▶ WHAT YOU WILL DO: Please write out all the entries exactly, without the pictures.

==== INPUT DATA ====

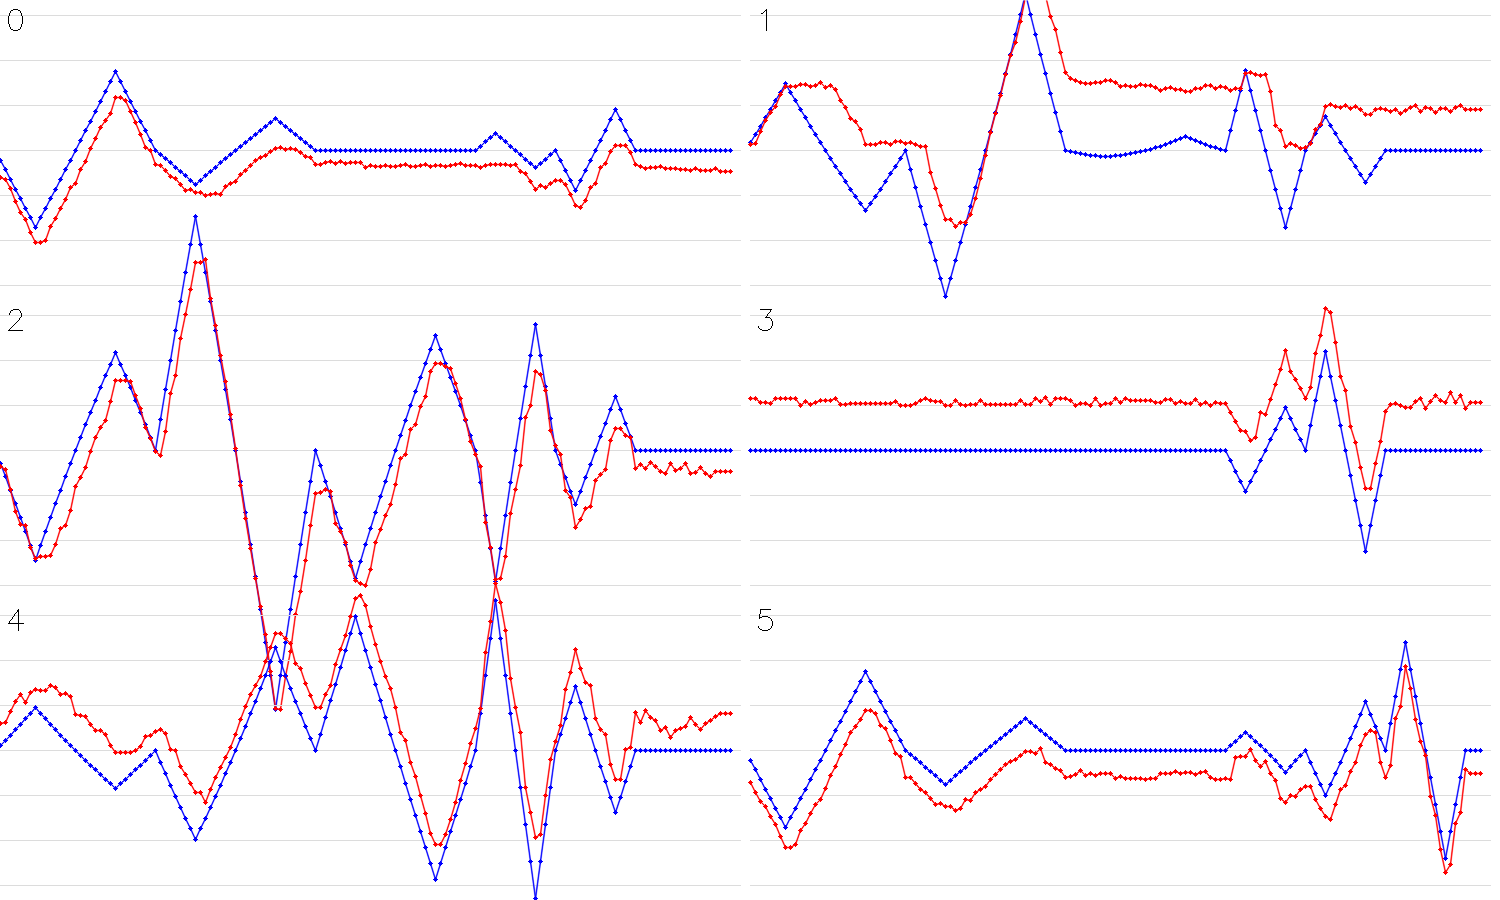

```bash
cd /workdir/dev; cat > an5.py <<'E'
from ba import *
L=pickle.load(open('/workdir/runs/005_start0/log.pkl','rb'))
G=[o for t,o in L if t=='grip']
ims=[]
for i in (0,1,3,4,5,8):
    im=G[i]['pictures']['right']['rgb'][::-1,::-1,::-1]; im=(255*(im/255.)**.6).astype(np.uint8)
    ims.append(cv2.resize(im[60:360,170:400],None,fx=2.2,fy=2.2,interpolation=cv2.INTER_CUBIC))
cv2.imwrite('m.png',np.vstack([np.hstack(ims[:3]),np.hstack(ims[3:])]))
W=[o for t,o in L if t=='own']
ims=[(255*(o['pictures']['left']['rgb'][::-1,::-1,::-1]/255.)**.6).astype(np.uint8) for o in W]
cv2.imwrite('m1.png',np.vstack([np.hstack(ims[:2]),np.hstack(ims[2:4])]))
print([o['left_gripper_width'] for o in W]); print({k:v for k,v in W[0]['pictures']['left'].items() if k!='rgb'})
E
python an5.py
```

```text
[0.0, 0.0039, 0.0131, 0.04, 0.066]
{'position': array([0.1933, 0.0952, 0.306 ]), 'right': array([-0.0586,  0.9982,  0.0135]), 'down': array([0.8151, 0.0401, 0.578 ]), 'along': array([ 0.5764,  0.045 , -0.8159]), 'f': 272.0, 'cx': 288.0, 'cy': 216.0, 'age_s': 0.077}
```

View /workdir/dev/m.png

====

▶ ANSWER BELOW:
```bash
cd /workdir/dev; cat > an5.py <<'E'
from ba import *
L=pickle.load(open('/workdir/runs/005_start0/log.pkl','rb'))
G=[o for t,o in L if t=='grip']
ims=[]
for i in (0,1,3,4,5,8):
    im=G[i]['pictures']['right']['rgb'][::-1,::-1,::-1]; im=(255*(im/255.)**.6).astype(np.uint8)
    ims.append(cv2.resize(im[60:360,170:400],None,fx=2.2,fy=2.2,interpolation=cv2.INTER_CUBIC))
cv2.imwrite('m.png',np.vstack([np.hstack(ims[:3]),np.hstack(ims[3:])]))
W=[o for t,o in L if t=='own']
ims=[(255*(o['pictures']['left']['rgb'][::-1,::-1,::-1]/255.)**.6).astype(np.uint8) for o in W]
cv2.imwrite('m1.png',np.vstack([np.hstack(ims[:2]),np.hstack(ims[2:4])]))
print([o['left_gripper_width'] for o in W]); print({k:v for k,v in W[0]['pictures']['left'].items() if k!='rgb'})
E
python an5.py
```

```text
[0.0, 0.0039, 0.0131, 0.04, 0.066]
{'position': array([0.1933, 0.0952, 0.306 ]), 'right': array([-0.0586,  0.9982,  0.0135]), 'down': array([0.8151, 0.0401, 0.578 ]), 'along': array([ 0.5764,  0.045 , -0.8159]), 'f': 272.0, 'cx': 288.0, 'cy': 216.0, 'age_s': 0.077}
```

View /workdir/dev/m.png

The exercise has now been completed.